Tip: informeer je werknemers over de mogelijkheid om daarnaast een nabestaandenverzekering af te sluiten. Als je werknemer overlijdt, dan gaat het opgebouwde bedrag sowieso naar je nabestaanden. Maar het kan zijn dat er nog niet veel in de pot zit, bijvoorbeeld als iemand vroeg komt te overlijden. Met een nabestaandenverzekering kan het bedrag worden aangevuld tot het pensioendoel. Zo hebben nabestaanden meer financiële zekerheid.  

Voordelen van pensioen in de derde pijler

  • Lage tot geen opstartkosten voor mkb-ondernemingen: je betaalt in de meeste gevallen lage of zelfs geen opstartkosten. En je betaalt alleen voor het aantal werknemers die daadwerkelijk een rekening openen.  

  • Flexibel en schaalbaar: je bepaalt zelf de hoogte van de pensioenbijdrage en welke medewerkers deelnemen. 

  • Eenvoudige uitvoering: geen verplichte ​aansluiting bij een pensioenfonds nodig. ​Bovendien is het n​iet verplicht om dit via een adviseur te doen; dat scheelt ook kosten. 

  • Aantrekkelijke arbeidsvoorwaarde: medewerkers waarderen de vrijheid om zelf te kiezen hoeveel en hoe ze willen opbouwen. 

  • Persoonlijk eigendom: het pensioenpotje blijft van de werknemer, ook bij baanwissel of overstap naar zelfstandig ondernemerschap. 

  • Toekomstbestendig: past bij hybride werkvormen en moderne arbeidsvoorwaarden. 

Aandachtspunten:

  • De inleg komt uit het nettoloon van de werknemer.  

  • Het vereist iets meer afstemming tussen jou en je werknemer. 

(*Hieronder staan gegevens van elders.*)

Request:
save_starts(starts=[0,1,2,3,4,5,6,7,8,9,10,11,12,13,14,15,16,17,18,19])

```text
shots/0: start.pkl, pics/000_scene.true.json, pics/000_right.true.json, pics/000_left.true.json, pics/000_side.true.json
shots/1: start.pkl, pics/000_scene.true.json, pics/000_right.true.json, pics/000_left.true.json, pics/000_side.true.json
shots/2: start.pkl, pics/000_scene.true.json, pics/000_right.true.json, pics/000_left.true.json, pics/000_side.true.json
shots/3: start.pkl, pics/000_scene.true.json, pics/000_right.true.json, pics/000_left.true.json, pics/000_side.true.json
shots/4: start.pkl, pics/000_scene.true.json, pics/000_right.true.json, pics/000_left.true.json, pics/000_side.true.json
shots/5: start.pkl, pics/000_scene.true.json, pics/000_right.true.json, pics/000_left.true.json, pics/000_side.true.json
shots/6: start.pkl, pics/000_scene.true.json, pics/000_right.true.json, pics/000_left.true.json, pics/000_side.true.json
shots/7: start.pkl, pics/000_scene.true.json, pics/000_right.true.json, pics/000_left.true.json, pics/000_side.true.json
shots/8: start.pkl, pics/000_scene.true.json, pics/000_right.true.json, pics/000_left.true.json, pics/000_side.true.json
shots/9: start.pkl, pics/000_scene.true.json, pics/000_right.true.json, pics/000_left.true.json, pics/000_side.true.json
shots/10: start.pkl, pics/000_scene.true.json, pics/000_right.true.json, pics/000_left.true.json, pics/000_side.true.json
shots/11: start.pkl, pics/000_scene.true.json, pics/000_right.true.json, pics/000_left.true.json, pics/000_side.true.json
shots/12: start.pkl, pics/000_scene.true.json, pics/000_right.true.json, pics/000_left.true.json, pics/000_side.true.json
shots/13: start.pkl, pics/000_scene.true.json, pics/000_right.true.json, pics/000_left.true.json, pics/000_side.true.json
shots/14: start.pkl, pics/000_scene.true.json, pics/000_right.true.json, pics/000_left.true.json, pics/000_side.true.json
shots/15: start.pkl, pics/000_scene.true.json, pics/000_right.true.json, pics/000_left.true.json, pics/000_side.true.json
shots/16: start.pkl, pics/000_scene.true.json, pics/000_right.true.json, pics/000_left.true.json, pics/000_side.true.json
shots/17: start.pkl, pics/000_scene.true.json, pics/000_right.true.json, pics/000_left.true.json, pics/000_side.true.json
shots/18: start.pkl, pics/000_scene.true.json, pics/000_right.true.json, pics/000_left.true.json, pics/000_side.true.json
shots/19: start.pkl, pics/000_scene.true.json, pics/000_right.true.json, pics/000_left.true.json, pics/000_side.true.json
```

  • De verantwoordelijkheid voor rendement en risico ligt bij je werknemer; die bepaalt zelf het beleggingsrisico. 

Kortom, voor jou als werkgever zijn de tweede en derde pijler relevant. Met pensioen kun je je medewerkers een waardevolle arbeidsvoorwaarde bieden, waarmee je je organisatie positief onderscheidt op de (nog altijd krappe) arbeidsmarkt.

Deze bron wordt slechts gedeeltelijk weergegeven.